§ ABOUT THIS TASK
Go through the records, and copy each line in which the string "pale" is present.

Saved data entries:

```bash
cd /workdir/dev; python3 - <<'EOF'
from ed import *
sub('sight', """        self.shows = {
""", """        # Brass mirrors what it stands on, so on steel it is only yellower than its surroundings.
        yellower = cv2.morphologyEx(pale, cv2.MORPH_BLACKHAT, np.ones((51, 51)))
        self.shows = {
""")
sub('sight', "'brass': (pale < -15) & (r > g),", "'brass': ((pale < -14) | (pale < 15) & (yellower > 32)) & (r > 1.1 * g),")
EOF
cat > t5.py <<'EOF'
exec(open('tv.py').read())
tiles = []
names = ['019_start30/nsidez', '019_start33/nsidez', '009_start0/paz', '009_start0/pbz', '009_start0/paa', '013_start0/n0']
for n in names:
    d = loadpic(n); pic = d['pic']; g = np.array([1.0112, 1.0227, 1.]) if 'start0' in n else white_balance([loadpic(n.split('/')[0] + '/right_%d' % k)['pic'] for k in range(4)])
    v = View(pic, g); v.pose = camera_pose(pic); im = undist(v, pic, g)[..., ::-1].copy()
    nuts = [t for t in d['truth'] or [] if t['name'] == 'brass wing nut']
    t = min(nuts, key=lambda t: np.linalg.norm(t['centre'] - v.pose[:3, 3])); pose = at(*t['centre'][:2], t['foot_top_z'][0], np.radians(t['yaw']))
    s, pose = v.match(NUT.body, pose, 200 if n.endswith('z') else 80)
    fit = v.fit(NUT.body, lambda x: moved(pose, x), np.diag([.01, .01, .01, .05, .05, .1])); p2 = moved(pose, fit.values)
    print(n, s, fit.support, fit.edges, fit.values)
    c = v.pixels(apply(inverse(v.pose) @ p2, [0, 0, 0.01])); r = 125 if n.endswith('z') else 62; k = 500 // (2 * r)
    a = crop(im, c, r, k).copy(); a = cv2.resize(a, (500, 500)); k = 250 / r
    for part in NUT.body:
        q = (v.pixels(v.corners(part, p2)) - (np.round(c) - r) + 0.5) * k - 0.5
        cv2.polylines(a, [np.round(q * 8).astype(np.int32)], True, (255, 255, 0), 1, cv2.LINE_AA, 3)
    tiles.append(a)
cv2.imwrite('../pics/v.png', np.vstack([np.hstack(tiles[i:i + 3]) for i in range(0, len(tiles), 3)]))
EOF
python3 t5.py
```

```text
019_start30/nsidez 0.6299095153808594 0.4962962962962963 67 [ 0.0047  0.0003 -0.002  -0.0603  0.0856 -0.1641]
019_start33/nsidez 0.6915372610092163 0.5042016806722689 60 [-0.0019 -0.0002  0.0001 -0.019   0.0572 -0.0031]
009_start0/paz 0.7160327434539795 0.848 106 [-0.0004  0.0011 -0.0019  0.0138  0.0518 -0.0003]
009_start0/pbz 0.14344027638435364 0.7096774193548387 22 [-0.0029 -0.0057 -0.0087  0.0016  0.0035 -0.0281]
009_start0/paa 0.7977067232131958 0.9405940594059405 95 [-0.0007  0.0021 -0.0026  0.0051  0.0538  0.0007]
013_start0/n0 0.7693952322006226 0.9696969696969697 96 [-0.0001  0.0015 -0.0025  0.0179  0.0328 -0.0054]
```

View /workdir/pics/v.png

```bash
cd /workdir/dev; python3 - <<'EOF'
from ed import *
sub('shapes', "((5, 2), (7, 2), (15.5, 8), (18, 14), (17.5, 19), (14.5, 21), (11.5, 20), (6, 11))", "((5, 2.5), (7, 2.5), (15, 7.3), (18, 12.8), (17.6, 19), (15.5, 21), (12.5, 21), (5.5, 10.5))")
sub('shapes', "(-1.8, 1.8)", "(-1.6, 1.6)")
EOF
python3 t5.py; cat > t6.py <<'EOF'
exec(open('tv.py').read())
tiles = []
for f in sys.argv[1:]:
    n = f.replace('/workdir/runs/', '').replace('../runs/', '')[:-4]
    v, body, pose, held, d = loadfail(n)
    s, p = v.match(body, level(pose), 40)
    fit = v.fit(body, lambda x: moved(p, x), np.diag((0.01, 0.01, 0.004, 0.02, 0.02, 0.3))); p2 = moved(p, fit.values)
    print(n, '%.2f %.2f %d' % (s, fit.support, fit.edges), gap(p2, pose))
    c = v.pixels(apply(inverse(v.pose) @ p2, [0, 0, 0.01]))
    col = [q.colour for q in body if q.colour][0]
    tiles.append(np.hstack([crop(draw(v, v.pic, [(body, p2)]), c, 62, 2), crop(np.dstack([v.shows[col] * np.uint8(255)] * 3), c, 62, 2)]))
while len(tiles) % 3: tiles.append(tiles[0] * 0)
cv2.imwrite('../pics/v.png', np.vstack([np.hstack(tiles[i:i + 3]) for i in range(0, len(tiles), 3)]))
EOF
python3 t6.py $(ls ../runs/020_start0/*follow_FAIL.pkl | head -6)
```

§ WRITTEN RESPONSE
        yellower = cv2.morphologyEx(pale, cv2.MORPH_BLACKHAT, np.ones((51, 51)))
sub('sight', "'brass': (pale < -15) & (r > g),", "'brass': ((pale < -14) | (pale < 15) & (yellower > 32)) & (r > 1.1 * g),")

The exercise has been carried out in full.